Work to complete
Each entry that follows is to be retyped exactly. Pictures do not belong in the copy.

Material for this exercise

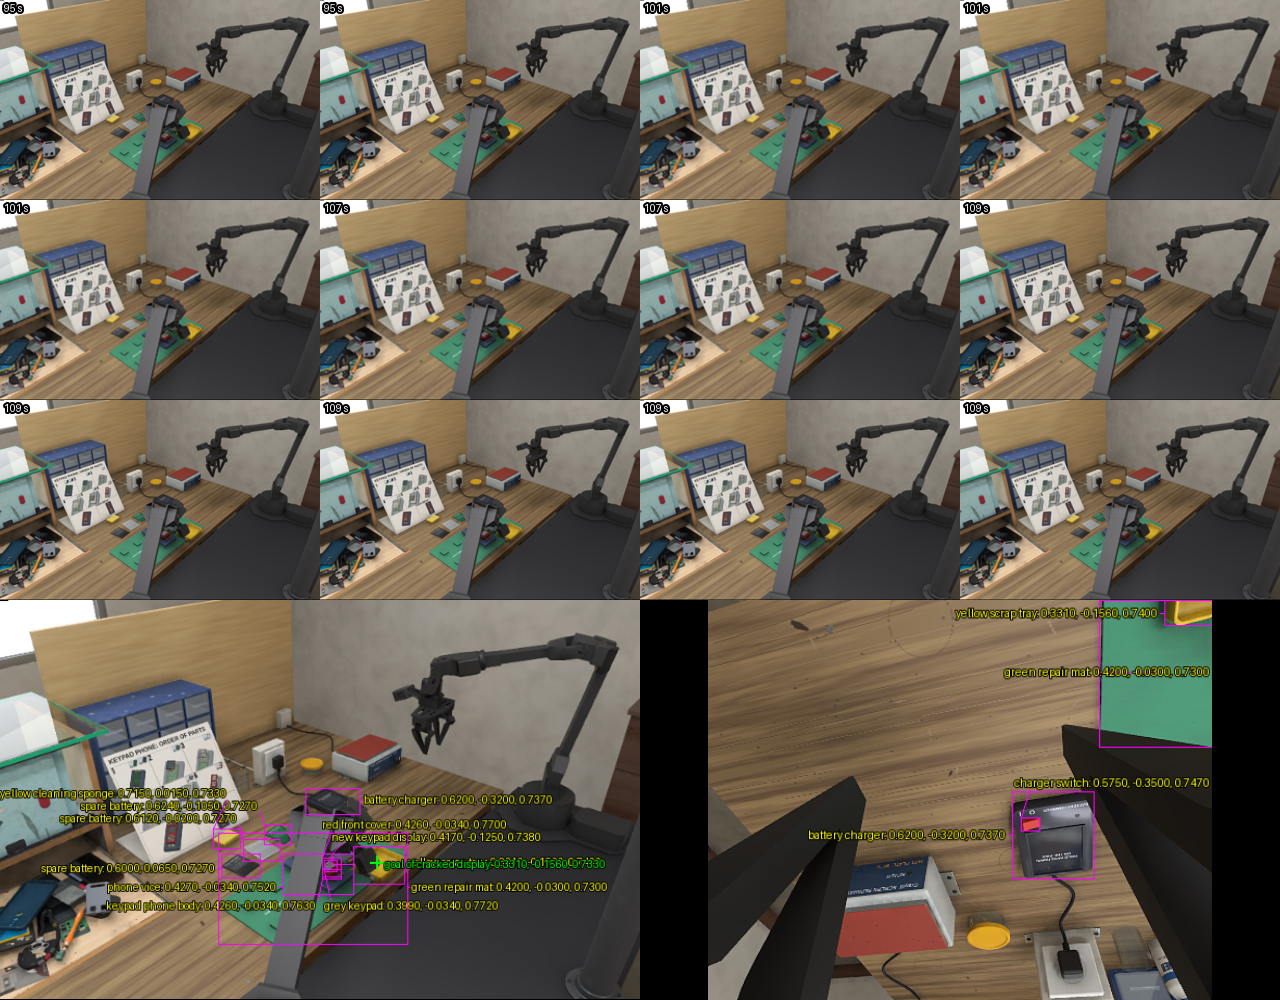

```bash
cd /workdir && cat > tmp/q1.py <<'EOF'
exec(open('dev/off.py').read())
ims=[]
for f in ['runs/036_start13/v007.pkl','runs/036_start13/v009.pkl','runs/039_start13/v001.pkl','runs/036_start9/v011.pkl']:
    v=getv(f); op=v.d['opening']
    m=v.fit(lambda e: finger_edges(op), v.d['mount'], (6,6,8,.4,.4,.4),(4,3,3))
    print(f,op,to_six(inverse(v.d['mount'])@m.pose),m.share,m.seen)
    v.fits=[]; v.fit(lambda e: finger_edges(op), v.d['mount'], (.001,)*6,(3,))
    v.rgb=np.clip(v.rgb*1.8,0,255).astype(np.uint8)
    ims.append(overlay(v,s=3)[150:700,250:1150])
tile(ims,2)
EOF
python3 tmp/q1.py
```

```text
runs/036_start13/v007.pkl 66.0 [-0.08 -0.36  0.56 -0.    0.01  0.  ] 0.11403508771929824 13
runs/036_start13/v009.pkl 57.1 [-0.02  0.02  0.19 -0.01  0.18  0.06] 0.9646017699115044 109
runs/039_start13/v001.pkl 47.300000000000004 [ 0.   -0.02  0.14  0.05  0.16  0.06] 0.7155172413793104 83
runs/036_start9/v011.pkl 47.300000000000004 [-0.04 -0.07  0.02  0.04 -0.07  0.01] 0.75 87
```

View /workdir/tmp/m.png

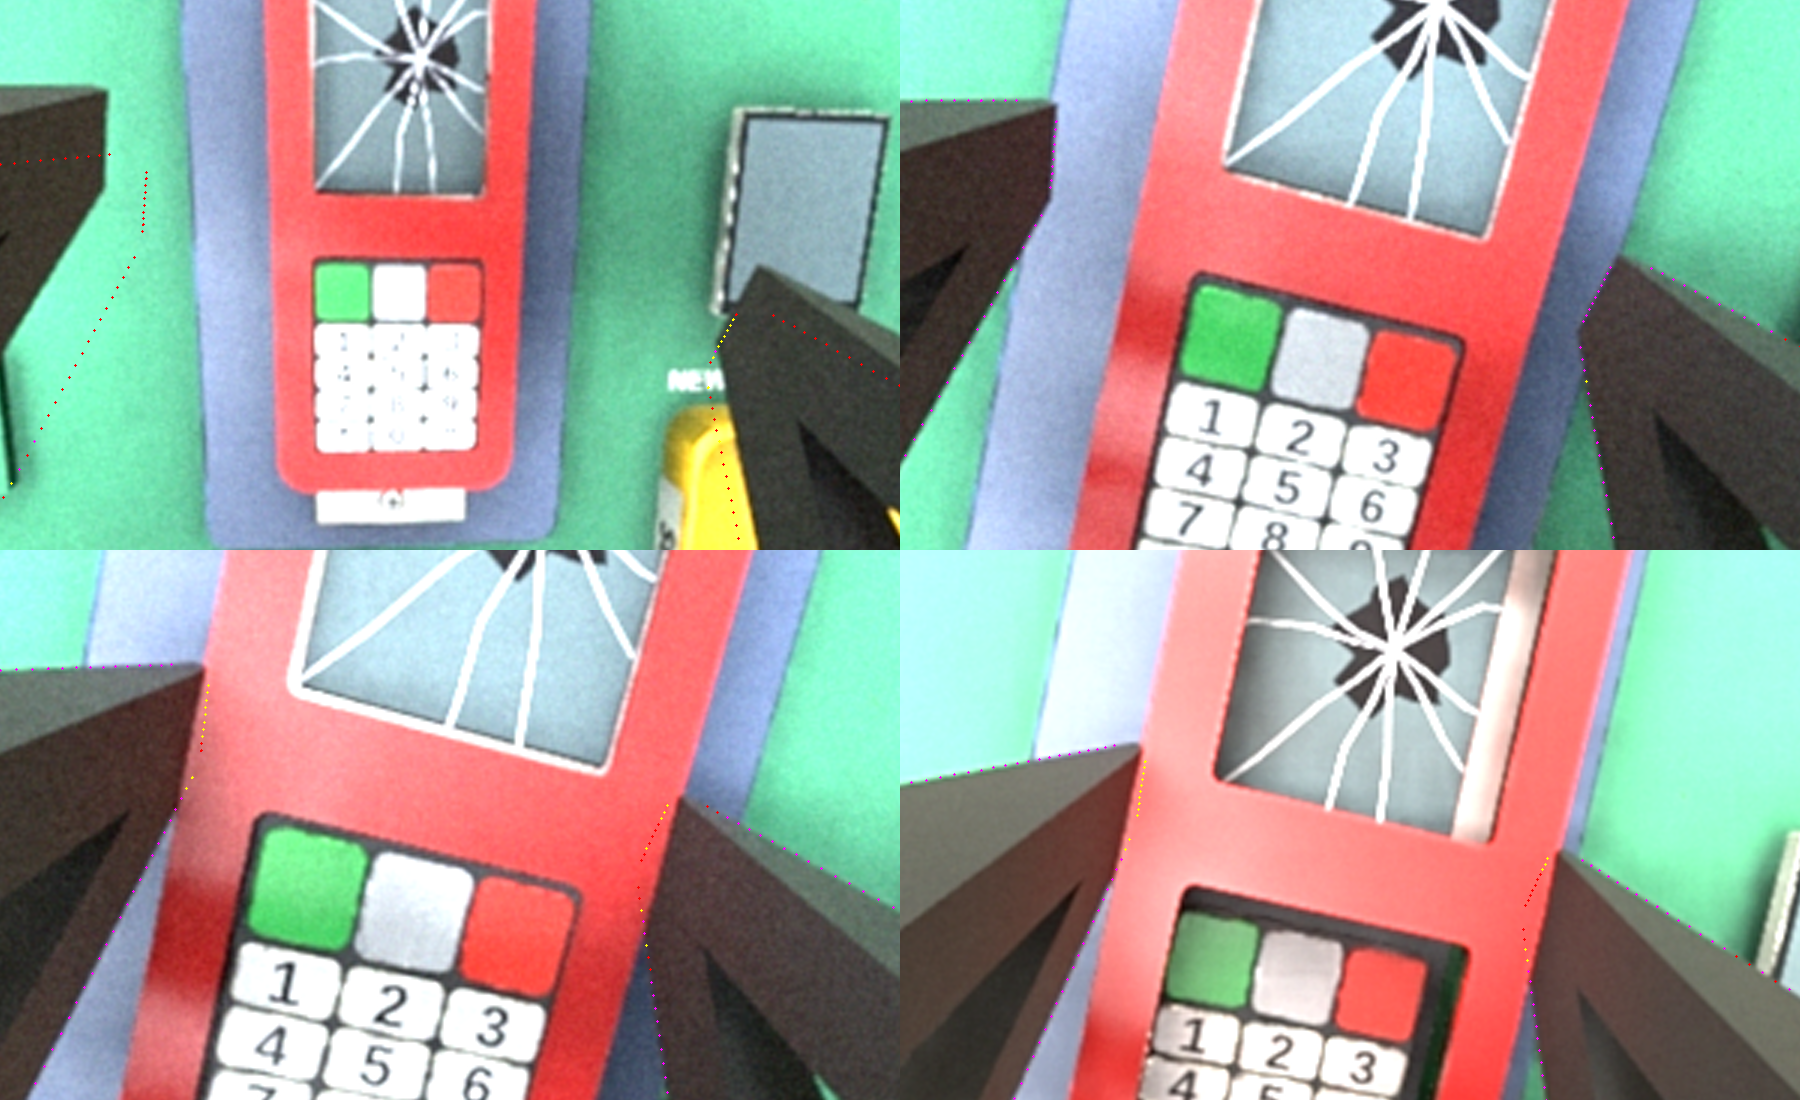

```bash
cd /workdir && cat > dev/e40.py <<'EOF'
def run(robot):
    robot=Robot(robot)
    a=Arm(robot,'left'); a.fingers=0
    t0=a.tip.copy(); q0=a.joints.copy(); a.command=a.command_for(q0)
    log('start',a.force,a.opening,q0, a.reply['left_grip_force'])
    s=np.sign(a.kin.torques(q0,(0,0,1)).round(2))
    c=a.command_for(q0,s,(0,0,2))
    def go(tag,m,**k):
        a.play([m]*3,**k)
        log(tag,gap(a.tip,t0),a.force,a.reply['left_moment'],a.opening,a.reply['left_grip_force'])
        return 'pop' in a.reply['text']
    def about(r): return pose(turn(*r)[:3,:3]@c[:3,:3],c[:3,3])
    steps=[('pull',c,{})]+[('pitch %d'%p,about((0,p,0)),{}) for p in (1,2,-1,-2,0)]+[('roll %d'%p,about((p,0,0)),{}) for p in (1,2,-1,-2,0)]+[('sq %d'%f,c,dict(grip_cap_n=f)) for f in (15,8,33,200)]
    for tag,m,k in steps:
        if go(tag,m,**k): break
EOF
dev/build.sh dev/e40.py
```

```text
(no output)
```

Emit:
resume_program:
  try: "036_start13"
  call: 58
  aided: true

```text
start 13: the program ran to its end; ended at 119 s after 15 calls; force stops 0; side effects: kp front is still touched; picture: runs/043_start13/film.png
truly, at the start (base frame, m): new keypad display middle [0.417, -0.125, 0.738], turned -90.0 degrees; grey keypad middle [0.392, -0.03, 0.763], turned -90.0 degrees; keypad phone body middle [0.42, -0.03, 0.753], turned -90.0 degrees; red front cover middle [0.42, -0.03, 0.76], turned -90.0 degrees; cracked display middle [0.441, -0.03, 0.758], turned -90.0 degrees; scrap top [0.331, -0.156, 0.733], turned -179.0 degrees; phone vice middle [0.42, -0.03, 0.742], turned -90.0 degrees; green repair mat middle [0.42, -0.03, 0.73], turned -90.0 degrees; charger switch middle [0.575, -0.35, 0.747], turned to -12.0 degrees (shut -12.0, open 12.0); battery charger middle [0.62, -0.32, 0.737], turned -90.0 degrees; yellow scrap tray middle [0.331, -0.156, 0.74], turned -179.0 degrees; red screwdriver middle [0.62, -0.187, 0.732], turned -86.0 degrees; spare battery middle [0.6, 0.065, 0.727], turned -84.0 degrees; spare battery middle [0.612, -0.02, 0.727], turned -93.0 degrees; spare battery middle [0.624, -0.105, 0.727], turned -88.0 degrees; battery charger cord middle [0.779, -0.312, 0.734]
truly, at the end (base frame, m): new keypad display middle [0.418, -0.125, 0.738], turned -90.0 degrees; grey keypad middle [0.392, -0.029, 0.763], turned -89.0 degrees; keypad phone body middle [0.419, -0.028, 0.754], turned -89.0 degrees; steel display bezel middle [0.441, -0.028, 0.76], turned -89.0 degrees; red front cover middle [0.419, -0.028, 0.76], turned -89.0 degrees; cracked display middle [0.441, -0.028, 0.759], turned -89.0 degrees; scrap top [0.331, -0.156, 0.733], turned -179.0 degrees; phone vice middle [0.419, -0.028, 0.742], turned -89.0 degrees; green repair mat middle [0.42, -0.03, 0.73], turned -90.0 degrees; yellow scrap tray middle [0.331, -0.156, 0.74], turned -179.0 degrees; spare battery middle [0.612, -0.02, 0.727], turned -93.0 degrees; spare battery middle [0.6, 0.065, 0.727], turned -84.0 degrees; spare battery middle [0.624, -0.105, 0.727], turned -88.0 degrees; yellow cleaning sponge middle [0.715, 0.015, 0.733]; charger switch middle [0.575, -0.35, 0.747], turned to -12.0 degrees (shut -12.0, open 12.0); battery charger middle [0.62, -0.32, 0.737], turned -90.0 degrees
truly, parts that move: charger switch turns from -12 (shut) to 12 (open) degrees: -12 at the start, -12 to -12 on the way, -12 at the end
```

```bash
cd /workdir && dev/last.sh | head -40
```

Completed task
```bash
cd /workdir && cat > tmp/q1.py <<'EOF'
exec(open('dev/off.py').read())
ims=[]
for f in ['runs/036_start13/v007.pkl','runs/036_start13/v009.pkl','runs/039_start13/v001.pkl','runs/036_start9/v011.pkl']:
    v=getv(f); op=v.d['opening']
    m=v.fit(lambda e: finger_edges(op), v.d['mount'], (6,6,8,.4,.4,.4),(4,3,3))
    print(f,op,to_six(inverse(v.d['mount'])@m.pose),m.share,m.seen)
    v.fits=[]; v.fit(lambda e: finger_edges(op), v.d['mount'], (.001,)*6,(3,))
    v.rgb=np.clip(v.rgb*1.8,0,255).astype(np.uint8)
    ims.append(overlay(v,s=3)[150:700,250:1150])
tile(ims,2)
EOF
python3 tmp/q1.py
```

```text
runs/036_start13/v007.pkl 66.0 [-0.08 -0.36  0.56 -0.    0.01  0.  ] 0.11403508771929824 13
runs/036_start13/v009.pkl 57.1 [-0.02  0.02  0.19 -0.01  0.18  0.06] 0.9646017699115044 109
runs/039_start13/v001.pkl 47.300000000000004 [ 0.   -0.02  0.14  0.05  0.16  0.06] 0.7155172413793104 83
runs/036_start9/v011.pkl 47.300000000000004 [-0.04 -0.07  0.02  0.04 -0.07  0.01] 0.75 87
```

View /workdir/tmp/m.png


```bash
cd /workdir && cat > dev/e40.py <<'EOF'
def run(robot):
    robot=Robot(robot)
    a=Arm(robot,'left'); a.fingers=0
    t0=a.tip.copy(); q0=a.joints.copy(); a.command=a.command_for(q0)
    log('start',a.force,a.opening,q0, a.reply['left_grip_force'])
    s=np.sign(a.kin.torques(q0,(0,0,1)).round(2))
    c=a.command_for(q0,s,(0,0,2))
    def go(tag,m,**k):
        a.play([m]*3,**k)
        log(tag,gap(a.tip,t0),a.force,a.reply['left_moment'],a.opening,a.reply['left_grip_force'])
        return 'pop' in a.reply['text']
    def about(r): return pose(turn(*r)[:3,:3]@c[:3,:3],c[:3,3])
    steps=[('pull',c,{})]+[('pitch %d'%p,about((0,p,0)),{}) for p in (1,2,-1,-2,0)]+[('roll %d'%p,about((p,0,0)),{}) for p in (1,2,-1,-2,0)]+[('sq %d'%f,c,dict(grip_cap_n=f)) for f in (15,8,33,200)]
    for tag,m,k in steps:
        if go(tag,m,**k): break
EOF
dev/build.sh dev/e40.py
```

```text
(no output)
```

Emit:
resume_program:
  try: "036_start13"
  call: 58
  aided: true

```text
start 13: the program ran to its end; ended at 119 s after 15 calls; force stops 0; side effects: kp front is still touched; picture: runs/043_start13/film.png
truly, at the start (base frame, m): new keypad display middle [0.417, -0.125, 0.738], turned -90.0 degrees; grey keypad middle [0.392, -0.03, 0.763], turned -90.0 degrees; keypad phone body middle [0.42, -0.03, 0.753], turned -90.0 degrees; red front cover middle [0.42, -0.03, 0.76], turned -90.0 degrees; cracked display middle [0.441, -0.03, 0.758], turned -90.0 degrees; scrap top [0.331, -0.156, 0.733], turned -179.0 degrees; phone vice middle [0.42, -0.03, 0.742], turned -90.0 degrees; green repair mat middle [0.42, -0.03, 0.73], turned -90.0 degrees; charger switch middle [0.575, -0.35, 0.747], turned to -12.0 degrees (shut -12.0, open 12.0); battery charger middle [0.62, -0.32, 0.737], turned -90.0 degrees; yellow scrap tray middle [0.331, -0.156, 0.74], turned -179.0 degrees; red screwdriver middle [0.62, -0.187, 0.732], turned -86.0 degrees; spare battery middle [0.6, 0.065, 0.727], turned -84.0 degrees; spare battery middle [0.612, -0.02, 0.727], turned -93.0 degrees; spare battery middle [0.624, -0.105, 0.727], turned -88.0 degrees; battery charger cord middle [0.779, -0.312, 0.734]
truly, at the end (base frame, m): new keypad display middle [0.418, -0.125, 0.738], turned -90.0 degrees; grey keypad middle [0.392, -0.029, 0.763], turned -89.0 degrees; keypad phone body middle [0.419, -0.028, 0.754], turned -89.0 degrees; steel display bezel middle [0.441, -0.028, 0.76], turned -89.0 degrees; red front cover middle [0.419, -0.028, 0.76], turned -89.0 degrees; cracked display middle [0.441, -0.028, 0.759], turned -89.0 degrees; scrap top [0.331, -0.156, 0.733], turned -179.0 degrees; phone vice middle [0.419, -0.028, 0.742], turned -89.0 degrees; green repair mat middle [0.42, -0.03, 0.73], turned -90.0 degrees; yellow scrap tray middle [0.331, -0.156, 0.74], turned -179.0 degrees; spare battery middle [0.612, -0.02, 0.727], turned -93.0 degrees; spare battery middle [0.6, 0.065, 0.727], turned -84.0 degrees; spare battery middle [0.624, -0.105, 0.727], turned -88.0 degrees; yellow cleaning sponge middle [0.715, 0.015, 0.733]; charger switch middle [0.575, -0.35, 0.747], turned to -12.0 degrees (shut -12.0, open 12.0); battery charger middle [0.62, -0.32, 0.737], turned -90.0 degrees
truly, parts that move: charger switch turns from -12 (shut) to 12 (open) degrees: -12 at the start, -12 to -12 on the way, -12 at the end
```

```bash
cd /workdir && dev/last.sh | head -40
```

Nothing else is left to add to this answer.